The case is of interest to the Internet Association because the ALJ’s opinion goes to some lengths to analyze and provide guidance on the standard of evidence needed to show harm to consumers in bringing data privacy and security cases.   Specifically, the opinion concluded that “[a]t best, [FTC staff] has proven the “possibility” of harm, but not any “probability” or likelihood of harm. Fundamental fairness dictates that demonstrating actual or likely substantial consumer injury under [the FTC Act] requires proof of more than the hypothetical or theoretical harm that has been submitted by the government in this case.” It seems that the judge was looking for more evidence of harm than an argument that a breach of LabMD’s data could have resulted in identity theft or embarrassment or similar emotional harm, both of which the judge described as “subjective” harms.
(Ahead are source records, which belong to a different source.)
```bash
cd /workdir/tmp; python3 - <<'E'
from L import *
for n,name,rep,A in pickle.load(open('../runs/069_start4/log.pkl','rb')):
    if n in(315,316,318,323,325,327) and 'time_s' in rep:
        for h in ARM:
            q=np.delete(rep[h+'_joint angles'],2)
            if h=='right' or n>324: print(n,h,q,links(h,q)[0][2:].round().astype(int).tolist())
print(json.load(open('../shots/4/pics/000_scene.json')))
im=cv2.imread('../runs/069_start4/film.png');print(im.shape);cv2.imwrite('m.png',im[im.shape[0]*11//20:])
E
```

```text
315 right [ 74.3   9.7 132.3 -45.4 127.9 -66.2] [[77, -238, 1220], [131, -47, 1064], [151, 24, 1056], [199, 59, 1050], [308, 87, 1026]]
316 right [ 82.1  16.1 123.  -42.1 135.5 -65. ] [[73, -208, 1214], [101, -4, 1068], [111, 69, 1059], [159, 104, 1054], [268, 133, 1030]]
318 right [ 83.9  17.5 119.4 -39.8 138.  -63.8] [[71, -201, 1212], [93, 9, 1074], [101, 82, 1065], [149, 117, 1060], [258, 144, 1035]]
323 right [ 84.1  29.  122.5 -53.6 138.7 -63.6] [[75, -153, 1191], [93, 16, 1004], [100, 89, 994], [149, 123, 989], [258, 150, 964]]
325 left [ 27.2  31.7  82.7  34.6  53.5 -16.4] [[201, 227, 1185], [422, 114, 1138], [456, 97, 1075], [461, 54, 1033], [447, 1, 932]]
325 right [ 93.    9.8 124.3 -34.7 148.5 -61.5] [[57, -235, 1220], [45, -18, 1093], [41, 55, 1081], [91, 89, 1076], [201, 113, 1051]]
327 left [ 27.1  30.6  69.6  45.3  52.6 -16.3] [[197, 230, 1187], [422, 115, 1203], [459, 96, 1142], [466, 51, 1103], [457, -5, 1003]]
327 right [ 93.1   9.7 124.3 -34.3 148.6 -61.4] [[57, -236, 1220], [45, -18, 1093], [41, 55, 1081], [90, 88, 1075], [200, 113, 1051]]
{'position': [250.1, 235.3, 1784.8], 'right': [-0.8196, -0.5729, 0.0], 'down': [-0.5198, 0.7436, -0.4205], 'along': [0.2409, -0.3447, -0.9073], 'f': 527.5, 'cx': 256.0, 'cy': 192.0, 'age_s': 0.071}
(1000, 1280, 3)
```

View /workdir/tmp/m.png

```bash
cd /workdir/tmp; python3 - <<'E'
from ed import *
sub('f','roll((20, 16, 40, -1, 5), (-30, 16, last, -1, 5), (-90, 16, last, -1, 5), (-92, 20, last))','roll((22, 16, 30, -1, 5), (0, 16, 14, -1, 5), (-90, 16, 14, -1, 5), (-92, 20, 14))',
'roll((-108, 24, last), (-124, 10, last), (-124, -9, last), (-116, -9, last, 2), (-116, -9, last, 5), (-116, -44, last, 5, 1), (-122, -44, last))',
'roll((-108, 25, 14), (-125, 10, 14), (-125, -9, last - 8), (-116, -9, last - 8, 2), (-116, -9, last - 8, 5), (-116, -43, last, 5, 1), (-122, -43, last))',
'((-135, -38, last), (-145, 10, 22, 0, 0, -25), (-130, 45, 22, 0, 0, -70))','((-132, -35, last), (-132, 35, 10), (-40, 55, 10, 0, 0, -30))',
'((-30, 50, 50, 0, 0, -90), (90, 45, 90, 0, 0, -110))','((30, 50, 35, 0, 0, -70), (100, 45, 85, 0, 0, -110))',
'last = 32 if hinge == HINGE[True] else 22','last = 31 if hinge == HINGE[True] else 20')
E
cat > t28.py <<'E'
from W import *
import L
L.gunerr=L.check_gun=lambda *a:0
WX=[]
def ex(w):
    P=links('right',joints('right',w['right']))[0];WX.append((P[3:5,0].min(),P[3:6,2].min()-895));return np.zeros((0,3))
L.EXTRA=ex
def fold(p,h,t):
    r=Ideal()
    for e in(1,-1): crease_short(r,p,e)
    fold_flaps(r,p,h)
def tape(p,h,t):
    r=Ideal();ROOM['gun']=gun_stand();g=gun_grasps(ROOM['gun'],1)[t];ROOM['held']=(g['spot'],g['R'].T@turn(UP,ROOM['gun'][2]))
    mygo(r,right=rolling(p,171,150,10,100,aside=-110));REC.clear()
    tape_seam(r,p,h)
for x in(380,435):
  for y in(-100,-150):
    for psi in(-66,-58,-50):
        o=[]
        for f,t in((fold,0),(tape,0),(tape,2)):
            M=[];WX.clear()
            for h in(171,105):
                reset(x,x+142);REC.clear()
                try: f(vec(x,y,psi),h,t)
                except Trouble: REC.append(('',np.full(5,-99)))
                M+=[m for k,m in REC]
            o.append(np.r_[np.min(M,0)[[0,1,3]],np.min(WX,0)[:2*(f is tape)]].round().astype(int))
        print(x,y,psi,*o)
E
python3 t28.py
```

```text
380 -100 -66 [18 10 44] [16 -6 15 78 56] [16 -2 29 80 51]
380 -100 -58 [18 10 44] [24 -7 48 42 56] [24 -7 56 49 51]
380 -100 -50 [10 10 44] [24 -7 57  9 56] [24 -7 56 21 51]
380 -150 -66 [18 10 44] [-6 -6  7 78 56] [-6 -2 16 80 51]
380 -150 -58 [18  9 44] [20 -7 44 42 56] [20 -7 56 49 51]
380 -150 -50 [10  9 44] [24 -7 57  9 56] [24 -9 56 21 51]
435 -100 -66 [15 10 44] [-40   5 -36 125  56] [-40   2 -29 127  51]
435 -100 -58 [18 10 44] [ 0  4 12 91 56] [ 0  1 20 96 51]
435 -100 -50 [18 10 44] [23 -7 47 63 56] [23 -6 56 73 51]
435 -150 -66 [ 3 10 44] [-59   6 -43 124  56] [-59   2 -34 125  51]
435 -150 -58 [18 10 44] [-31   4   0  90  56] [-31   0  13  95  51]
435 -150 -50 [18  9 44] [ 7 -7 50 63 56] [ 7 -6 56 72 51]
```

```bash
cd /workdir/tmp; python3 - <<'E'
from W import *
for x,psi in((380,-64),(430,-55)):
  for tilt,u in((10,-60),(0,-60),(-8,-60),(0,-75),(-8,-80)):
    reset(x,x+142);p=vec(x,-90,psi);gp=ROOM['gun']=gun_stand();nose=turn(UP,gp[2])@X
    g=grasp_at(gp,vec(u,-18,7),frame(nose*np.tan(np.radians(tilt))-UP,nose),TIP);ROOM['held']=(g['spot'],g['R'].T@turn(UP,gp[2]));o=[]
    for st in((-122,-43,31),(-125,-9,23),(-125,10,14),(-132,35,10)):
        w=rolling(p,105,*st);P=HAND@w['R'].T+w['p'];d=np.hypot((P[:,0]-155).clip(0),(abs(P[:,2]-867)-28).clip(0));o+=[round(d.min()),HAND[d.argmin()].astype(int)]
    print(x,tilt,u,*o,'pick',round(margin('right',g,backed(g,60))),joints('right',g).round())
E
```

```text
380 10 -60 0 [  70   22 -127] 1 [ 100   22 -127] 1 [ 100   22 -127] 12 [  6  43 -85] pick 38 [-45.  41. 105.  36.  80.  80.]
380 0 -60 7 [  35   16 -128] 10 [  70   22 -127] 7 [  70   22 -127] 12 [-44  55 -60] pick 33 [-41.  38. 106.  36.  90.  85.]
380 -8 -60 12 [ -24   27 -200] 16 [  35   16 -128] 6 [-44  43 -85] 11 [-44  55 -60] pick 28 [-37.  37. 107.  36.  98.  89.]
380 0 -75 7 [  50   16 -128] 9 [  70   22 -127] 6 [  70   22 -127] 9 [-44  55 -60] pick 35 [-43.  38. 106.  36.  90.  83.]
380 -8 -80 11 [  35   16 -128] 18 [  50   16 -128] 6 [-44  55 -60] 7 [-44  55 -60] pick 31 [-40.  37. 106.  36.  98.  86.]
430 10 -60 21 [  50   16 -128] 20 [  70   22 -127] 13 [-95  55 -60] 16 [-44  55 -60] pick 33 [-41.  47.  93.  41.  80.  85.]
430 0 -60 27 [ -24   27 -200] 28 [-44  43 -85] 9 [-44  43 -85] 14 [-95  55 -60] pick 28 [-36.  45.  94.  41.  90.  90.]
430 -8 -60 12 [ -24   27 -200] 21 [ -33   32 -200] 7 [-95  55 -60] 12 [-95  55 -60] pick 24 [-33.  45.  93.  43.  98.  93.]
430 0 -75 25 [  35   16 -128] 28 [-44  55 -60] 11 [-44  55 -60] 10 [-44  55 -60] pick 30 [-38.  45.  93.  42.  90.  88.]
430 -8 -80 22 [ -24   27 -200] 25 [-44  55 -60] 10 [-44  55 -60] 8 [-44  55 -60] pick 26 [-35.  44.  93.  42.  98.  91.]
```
The LabMD opinion suggest that Judge Chappell shares the views of Commissioner Ohlhausen and former Commissioner Wright expressed earlier this year in the Nomi case that the agency needs to step up its game when bringing privacy cases.  We blogged about the Nomi case at the time and suggested that the dissenting statements from Commissioners Ohlhausen and Wright in Nomi marked part of a wider chorus calling for more objective evidence of tangible injury and consumer harm in these cases.  It seems that Judge Chappell has now joined this chorus.  

Indeed, former Commissioner Wright took to Twitter on Friday to share his views on Chappell’s LabMD opinion.  According to Wright, the LabMD case underscores the need for increased use of economic evidence to demonstrate consumer harm in privacy and security cases.  As Wright tweeted on Friday, “privacy regulators resistance to economics is harming consumers.  Failure to engage w. economic analysis leads to serious policy errors.”  Of course, increased use of economic evidence would also align the privacy cases more closely with the FTC’s antitrust cases, which rely heavily on econometric evidence and the input of the FTC’s internal staff economists.

The LabMD case will likely go on appeal to the full Federal Trade Commission with the possibility of a further appeal from that decision to a Circuit court of LabMD’s choosing.  It will be very interesting to see how the full Commission tackles the standard of proof issues identified by Chappell and others in its opinion.   In other words, watch this space.